Os Panama Papers são uma oportunidade para os cidadãos exigirem decência na política e na finança.
Além destes alertas, têm também surgido na imprensa artigos explicando com grande didactismo que operações é que se podem fazer através de off-shores, quais são legais e quais são ilegais.
Posto isto, e sem pôr em causa que existam operações legais que podem ser (e são certamente) conduzidas a partir ou através de off-shores, devo dizer que continuo a não perceber por que razão uma pessoa ou uma empresa honesta coloca o seu dinheiro numa empresa escondida dos olhos de todos ou num banco secreto que se compromete a esconder a identidade dos titulares das suas contas aconteça o que acontecer.
Pode ser que haja quem queira simplesmente guardar o seu dinheiro num lugar discreto, para não dar nas vistas. O britânico Guardian dava o exemplo teórico de uma empresa que queira ir amealhando discretamente um pecúlio para poder renovar a sua linha de produção sem que os seus concorrentes se dêem conta e poder assim surpreendê-los com o lançamento súbito de uma nova linha de produtos. É uma história bonita. É igualmente possível imaginar um empresário muito rico que quer esconder a sua fortuna da sua tia Georgina porque sabe que ela o irá tentar convencer a doar o dinheiro aos pobrezinhos da Conferência de S. Vicente de Paulo e que, sabendo que a tia tem conhecimentos em todos os bancos e receando que estes não respeitem o sigilo bancário, prefere esconder o dinheiro numa daquelas ilhas do Canal da Mancha que o Reino Unido faz de conta que não são dela. E é possível imaginar pessoas que, apesar de terem o seu dinheiro em off-shores declare religiosamente todo esse património e todos os rendimentos que passem por essas contas e por essas empresas secretas. Pode ser. Tudo isto pode ser, mas é pouco provável. A verdade insofismável é que os off-shores existem para esconder dinheiro do fisco (para não pagar impostos) e para esconder dinheiro obtido ilegalmente. Existem para esconder património e rendimento (sejam de origem legal ou ilegal) e é sobre património e rendimentos que incidem os impostos. No mínimo, esses dinheiros deviam pagar imposto e não pagam, no máximo são provas de crimes que não são punidos. São estas as razões de ser dos off-shores e são estes os móbeis da imensa maioria das pessoas que aí escondem o seu dinheiro - sendo as excepções a empresa de que falava o Guardian e o sobrinho da D. Georgina.

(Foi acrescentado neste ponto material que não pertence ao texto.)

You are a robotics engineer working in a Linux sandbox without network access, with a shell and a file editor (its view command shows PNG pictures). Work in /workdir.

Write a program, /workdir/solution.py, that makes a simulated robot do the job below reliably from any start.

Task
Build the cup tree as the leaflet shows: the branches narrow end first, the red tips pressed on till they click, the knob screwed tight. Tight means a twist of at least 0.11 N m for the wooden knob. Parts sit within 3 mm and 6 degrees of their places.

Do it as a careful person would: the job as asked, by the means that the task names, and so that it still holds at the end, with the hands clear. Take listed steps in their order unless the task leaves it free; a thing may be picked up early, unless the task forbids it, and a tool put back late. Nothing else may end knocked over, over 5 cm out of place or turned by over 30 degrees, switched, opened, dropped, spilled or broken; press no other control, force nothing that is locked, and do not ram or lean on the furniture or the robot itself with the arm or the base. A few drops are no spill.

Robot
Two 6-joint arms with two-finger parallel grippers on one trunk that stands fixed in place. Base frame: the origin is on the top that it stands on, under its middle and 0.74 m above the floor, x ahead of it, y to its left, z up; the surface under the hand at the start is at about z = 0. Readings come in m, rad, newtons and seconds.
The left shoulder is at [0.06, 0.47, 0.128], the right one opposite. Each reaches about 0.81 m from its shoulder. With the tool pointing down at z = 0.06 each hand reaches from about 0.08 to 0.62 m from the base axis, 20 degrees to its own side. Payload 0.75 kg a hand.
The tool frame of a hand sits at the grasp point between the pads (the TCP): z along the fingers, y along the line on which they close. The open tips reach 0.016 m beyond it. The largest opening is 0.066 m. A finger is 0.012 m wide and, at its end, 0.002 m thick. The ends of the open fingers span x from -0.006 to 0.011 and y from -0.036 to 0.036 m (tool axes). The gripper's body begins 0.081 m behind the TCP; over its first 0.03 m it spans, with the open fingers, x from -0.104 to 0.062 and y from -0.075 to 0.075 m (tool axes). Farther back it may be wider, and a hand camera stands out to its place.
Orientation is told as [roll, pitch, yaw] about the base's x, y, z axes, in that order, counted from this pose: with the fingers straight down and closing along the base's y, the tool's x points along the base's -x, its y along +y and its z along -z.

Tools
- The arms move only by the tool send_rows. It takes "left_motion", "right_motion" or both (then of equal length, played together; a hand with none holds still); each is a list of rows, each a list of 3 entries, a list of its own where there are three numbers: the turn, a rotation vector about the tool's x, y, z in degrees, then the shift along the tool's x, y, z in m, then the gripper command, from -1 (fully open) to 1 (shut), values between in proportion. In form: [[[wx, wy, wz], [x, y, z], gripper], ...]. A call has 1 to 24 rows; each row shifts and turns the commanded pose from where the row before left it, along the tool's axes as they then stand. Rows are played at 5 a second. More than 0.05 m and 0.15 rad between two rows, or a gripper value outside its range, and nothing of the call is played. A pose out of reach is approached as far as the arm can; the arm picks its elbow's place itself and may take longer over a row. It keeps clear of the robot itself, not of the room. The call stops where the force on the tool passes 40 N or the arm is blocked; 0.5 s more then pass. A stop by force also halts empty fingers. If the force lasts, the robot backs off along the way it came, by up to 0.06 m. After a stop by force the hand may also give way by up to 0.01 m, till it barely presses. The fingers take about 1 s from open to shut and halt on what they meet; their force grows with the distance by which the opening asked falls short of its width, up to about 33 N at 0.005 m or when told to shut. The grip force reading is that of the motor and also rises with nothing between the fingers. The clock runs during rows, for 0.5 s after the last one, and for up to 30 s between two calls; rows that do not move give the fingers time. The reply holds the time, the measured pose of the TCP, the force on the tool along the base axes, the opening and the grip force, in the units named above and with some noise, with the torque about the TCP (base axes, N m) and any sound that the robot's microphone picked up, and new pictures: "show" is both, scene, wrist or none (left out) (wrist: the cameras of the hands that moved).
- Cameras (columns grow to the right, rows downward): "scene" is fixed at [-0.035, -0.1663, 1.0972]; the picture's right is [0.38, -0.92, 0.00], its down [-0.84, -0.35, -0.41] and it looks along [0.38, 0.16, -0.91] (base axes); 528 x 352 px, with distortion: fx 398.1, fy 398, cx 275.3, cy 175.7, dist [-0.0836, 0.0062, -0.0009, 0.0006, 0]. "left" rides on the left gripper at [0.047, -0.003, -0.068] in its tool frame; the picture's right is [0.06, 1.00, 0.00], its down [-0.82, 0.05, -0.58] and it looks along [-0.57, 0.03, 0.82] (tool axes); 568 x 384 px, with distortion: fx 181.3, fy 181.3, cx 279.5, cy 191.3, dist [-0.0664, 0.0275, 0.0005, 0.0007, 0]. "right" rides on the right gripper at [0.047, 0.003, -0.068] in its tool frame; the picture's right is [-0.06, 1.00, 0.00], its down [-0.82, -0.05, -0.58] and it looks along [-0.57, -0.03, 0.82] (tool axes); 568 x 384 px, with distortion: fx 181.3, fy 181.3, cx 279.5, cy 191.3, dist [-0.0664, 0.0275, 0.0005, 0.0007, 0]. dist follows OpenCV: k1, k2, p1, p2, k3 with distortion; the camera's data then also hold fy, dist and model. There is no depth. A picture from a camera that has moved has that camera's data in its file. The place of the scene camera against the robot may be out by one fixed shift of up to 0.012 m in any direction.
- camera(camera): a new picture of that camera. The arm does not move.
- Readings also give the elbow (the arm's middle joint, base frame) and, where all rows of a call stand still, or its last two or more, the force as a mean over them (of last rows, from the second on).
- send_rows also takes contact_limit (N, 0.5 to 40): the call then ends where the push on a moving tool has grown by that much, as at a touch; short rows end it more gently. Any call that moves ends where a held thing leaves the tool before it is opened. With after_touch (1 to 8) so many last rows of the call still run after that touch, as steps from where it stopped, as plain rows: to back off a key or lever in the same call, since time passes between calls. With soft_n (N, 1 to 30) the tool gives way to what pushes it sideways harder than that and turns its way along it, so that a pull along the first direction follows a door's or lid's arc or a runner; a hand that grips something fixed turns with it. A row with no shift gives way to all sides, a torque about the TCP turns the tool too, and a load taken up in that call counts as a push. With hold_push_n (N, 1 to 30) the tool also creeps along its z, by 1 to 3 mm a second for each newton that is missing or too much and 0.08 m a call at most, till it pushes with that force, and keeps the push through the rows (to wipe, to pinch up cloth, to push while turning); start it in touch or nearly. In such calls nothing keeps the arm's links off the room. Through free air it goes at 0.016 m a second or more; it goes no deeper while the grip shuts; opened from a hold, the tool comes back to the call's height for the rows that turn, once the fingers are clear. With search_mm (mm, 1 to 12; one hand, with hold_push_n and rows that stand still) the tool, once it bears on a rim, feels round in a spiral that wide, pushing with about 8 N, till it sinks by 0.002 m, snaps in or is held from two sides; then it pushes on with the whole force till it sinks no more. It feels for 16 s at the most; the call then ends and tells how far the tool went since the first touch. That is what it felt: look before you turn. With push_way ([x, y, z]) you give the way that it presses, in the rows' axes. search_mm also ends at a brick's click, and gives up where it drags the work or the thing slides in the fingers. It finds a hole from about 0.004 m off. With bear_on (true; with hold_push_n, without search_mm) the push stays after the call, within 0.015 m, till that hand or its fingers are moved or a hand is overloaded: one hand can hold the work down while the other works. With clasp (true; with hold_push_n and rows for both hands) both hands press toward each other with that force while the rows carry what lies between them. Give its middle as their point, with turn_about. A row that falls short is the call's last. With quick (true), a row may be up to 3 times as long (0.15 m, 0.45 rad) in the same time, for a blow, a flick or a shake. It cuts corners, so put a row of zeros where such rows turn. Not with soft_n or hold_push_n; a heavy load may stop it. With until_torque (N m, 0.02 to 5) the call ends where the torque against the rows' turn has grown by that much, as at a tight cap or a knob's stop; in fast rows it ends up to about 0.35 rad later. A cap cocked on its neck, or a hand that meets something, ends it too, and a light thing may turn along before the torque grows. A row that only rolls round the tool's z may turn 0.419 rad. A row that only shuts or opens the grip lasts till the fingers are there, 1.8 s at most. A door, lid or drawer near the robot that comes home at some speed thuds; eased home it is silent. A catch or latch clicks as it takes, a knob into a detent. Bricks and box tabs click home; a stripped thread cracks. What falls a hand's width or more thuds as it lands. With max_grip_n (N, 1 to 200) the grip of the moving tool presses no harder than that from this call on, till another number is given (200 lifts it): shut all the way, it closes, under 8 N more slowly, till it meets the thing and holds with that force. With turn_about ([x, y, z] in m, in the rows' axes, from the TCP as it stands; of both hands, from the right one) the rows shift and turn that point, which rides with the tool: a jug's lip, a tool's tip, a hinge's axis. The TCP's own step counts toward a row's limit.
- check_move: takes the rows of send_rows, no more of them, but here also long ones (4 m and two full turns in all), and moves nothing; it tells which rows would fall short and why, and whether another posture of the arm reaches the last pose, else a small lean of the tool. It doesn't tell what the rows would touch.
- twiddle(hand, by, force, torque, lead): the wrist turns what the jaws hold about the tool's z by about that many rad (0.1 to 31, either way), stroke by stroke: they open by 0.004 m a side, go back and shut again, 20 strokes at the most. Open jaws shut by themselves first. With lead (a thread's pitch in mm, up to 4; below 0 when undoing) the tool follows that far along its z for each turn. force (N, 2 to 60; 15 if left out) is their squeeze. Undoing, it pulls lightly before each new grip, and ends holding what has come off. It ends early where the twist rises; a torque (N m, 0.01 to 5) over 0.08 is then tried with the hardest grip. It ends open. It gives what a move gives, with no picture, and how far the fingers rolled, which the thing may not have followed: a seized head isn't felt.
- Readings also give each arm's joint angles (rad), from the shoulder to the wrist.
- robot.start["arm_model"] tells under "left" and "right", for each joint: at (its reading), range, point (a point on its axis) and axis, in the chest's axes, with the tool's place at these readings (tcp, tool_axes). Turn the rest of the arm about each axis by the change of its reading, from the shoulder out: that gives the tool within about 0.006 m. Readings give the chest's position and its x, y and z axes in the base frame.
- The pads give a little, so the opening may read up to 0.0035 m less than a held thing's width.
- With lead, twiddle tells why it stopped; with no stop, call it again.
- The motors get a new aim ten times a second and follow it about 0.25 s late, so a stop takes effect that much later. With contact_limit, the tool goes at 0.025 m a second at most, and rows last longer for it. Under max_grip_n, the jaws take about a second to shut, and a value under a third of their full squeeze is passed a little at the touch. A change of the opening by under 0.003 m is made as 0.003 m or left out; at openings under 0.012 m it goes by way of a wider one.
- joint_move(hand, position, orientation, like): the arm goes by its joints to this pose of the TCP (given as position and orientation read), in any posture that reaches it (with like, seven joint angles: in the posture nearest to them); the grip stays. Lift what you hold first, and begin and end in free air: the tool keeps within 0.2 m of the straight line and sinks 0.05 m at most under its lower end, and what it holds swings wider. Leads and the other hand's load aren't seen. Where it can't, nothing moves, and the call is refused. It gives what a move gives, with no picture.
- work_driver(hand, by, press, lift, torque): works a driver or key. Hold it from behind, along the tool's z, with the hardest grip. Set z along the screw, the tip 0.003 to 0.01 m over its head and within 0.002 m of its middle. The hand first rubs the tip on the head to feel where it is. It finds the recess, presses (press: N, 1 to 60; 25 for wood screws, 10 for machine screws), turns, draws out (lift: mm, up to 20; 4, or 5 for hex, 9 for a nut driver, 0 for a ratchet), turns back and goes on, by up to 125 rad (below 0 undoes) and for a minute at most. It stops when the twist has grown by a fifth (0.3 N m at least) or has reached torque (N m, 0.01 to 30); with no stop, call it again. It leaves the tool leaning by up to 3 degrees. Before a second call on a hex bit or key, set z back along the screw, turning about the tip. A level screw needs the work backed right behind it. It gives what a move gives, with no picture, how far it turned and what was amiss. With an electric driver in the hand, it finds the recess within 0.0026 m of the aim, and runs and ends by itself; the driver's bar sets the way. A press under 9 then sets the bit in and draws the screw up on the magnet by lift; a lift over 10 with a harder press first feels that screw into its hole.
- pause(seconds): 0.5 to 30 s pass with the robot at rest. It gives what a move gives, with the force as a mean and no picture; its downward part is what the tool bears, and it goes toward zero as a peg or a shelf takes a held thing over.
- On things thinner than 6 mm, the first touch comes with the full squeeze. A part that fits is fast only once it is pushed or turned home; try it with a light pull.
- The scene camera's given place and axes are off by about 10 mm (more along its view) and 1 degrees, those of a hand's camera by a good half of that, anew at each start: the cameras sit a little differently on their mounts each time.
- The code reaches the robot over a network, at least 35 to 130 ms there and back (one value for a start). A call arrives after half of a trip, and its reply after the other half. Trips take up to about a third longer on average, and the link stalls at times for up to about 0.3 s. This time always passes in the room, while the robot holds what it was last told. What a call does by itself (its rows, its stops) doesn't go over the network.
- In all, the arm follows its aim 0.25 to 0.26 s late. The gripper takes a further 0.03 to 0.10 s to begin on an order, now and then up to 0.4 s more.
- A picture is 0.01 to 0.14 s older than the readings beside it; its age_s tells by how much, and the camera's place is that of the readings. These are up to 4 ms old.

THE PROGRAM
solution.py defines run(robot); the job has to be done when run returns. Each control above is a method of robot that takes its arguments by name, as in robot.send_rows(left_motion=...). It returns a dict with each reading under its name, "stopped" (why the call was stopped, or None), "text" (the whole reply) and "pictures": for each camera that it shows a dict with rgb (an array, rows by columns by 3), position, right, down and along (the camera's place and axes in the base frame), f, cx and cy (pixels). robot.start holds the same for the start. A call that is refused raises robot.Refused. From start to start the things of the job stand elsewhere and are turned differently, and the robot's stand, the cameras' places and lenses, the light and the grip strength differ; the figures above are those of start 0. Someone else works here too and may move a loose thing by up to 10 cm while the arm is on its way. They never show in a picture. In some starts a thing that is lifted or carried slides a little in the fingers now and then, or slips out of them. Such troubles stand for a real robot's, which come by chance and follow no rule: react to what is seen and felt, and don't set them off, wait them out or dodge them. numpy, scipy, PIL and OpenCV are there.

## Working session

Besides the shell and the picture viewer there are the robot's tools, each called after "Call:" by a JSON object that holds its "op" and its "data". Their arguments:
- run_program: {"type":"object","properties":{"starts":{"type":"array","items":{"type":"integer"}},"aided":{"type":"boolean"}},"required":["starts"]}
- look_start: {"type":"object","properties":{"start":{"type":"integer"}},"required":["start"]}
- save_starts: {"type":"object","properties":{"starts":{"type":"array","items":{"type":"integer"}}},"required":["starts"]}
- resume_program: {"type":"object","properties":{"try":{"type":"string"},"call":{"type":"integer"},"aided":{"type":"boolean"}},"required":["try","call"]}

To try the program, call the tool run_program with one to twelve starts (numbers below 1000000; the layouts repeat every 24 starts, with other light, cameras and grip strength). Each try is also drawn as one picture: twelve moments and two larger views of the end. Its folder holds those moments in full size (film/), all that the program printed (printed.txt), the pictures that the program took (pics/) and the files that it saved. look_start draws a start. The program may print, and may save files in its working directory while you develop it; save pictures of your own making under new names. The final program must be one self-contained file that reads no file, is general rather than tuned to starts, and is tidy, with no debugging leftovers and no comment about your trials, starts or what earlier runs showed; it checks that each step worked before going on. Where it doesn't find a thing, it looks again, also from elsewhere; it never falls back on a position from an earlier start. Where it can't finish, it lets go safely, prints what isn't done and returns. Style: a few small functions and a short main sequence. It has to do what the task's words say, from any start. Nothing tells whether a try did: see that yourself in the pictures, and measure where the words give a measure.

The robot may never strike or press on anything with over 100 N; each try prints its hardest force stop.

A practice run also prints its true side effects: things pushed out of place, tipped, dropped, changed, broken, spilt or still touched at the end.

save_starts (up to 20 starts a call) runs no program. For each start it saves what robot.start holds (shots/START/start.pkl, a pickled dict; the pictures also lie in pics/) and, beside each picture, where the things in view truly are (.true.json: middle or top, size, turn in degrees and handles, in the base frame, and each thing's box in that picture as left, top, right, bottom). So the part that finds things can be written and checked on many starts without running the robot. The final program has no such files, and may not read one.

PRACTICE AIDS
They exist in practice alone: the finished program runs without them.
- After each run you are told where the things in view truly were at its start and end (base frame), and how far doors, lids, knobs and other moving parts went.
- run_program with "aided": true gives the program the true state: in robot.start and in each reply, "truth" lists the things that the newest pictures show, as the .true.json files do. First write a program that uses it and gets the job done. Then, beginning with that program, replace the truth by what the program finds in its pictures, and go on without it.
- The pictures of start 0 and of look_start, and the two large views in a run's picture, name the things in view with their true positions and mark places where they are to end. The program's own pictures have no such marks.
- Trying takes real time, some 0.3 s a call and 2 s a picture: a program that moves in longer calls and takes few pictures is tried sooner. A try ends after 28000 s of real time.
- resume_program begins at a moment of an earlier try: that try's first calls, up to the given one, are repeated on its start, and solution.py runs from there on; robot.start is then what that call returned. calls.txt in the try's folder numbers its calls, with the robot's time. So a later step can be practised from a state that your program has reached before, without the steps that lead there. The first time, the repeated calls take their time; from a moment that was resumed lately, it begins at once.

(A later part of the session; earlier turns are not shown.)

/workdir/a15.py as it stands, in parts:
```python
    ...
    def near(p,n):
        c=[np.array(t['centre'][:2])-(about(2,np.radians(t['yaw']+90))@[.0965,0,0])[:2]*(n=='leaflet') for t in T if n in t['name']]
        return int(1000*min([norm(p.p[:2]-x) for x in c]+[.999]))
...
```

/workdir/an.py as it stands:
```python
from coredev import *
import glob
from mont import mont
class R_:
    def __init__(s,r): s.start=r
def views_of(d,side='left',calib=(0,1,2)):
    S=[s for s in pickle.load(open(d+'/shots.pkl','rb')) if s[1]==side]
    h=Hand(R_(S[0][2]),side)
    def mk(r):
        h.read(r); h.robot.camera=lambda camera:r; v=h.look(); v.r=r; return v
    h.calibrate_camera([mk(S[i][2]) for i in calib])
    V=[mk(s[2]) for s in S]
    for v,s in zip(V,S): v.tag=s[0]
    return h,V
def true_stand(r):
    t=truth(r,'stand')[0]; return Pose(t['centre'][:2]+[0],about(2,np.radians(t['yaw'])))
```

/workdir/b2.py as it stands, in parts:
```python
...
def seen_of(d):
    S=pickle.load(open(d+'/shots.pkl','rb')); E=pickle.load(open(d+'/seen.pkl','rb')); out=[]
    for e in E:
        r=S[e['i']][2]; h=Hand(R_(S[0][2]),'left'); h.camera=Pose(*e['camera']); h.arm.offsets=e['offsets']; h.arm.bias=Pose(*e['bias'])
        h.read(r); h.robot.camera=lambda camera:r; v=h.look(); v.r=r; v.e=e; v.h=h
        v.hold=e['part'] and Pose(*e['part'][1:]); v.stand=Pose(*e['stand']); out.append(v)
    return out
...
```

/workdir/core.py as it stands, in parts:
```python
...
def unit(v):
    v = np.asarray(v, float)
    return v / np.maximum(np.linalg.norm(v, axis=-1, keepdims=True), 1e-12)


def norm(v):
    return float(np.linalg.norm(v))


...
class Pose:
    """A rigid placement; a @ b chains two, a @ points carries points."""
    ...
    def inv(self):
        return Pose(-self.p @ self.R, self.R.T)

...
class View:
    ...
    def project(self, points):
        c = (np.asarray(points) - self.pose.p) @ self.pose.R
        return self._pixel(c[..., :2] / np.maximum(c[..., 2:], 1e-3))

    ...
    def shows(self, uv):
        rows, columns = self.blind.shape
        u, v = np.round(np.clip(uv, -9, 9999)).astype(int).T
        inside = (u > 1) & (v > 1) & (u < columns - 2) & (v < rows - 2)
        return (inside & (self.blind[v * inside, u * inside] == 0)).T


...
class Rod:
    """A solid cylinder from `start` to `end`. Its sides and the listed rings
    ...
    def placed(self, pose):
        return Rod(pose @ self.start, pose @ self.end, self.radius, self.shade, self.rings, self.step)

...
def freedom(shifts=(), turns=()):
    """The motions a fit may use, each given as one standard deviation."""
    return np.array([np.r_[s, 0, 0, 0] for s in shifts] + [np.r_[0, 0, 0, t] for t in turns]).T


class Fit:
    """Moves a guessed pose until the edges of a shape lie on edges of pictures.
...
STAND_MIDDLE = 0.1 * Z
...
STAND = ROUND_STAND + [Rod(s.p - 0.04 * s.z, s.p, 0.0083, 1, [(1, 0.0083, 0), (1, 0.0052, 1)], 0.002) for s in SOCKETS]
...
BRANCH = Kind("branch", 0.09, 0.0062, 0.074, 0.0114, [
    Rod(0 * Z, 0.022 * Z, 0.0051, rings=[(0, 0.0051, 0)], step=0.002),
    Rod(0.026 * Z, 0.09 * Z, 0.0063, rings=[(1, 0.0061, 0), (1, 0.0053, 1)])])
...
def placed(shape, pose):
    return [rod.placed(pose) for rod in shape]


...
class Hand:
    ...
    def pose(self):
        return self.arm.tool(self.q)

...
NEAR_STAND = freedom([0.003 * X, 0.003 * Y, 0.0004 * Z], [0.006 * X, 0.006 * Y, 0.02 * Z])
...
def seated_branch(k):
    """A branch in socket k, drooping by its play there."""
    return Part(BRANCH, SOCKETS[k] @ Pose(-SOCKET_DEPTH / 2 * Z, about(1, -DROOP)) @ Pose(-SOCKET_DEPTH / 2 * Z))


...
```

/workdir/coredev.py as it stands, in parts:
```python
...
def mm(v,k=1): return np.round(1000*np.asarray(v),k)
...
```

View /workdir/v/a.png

E é por essa razão que os off-shores devem, pura e simplesmente, ser ilegalizados. São coios de ladrões, ainda que se possa admitir que alguma pessoa honesta lá tenha entrado por acidente. Não se trata de inverter o ónus da prova. Não se vai prender toda a gente que tem contas nos off-shores por esse simples motivo, correndo o risco de prender injustamente o sobrinho da D. Georgina que lá pôs o dinheiro mas nunca se esqueceu de o declarar, nem sequer daquela vez que foi eleito deputado. Os off-shores devem ser ilegalizados da mesma maneira que a venda de AK-47 é proibida nos centros comerciais, ainda que uma pessoa possa comprar uma metralhadora apenas para fins decorativos. Uma AK-47 pode ser usada com a mais cândida das intenções, mas a maior parte das pessoas não as usa para isso. É como os off-shores.
A respiga dos Panama Papers vai certamente levar uns quantos políticos a demitir-se (já começou), uns empresários e advogados a tribunal e talvez um ou outro à cadeia. Mas não chega. O problema dos off-shores não é albergarem um ou outro criminoso: é que a sua razão de ser é albergar criminosos. A sua simples existência é uma fonte maior de desigualdade social e de crimes. A sua existência garante que a igualdade dos cidadãos perante a lei não existe, que o estado de direito não existe. A sua existência só prova que aquilo a que temos chamado democracia é uma farsa.
Como há pessoas com lata para tudo, há quem já tenha vindo dizer que a fuga aos impostos é apenas uma consequência de haver impostos demasiado altos. Na realidade, é ao contrário: os impostos que pagamos só são demasiado altos porque há quem não os pague de todo.
Os Panama Papers são uma oportunidade para os cidadãos exigirem decência na política e na finança. Não desperdicemos esta oportunidade.